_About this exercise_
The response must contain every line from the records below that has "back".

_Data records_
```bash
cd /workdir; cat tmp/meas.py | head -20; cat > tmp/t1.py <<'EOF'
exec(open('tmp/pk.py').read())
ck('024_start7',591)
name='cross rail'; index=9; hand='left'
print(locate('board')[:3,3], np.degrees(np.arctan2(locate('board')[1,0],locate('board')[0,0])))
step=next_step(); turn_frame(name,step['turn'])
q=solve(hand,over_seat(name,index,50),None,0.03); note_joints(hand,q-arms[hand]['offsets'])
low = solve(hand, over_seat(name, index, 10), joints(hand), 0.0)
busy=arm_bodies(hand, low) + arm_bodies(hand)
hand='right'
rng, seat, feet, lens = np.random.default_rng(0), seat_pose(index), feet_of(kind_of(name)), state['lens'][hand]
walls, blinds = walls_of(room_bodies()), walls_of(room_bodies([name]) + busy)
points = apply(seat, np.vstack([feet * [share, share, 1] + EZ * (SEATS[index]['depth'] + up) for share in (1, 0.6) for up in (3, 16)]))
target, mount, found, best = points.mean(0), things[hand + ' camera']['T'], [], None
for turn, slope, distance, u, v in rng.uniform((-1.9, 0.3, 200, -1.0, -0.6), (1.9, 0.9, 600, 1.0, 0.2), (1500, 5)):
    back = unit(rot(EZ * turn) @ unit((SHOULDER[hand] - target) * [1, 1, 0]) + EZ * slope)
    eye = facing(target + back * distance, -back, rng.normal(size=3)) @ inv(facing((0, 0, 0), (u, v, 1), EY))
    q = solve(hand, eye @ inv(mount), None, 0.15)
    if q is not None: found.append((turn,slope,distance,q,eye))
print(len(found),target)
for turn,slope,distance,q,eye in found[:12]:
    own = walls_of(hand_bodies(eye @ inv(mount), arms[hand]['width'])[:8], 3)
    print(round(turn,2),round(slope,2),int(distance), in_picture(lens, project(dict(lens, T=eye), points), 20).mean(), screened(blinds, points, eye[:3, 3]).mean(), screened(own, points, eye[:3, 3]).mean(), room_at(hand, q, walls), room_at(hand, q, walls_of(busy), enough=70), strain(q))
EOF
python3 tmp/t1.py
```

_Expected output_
    back = unit(rot(EZ * turn) @ unit((SHOULDER[hand] - target) * [1, 1, 0]) + EZ * slope)
    eye = facing(target + back * distance, -back, rng.normal(size=3)) @ inv(facing((0, 0, 0), (u, v, 1), EY))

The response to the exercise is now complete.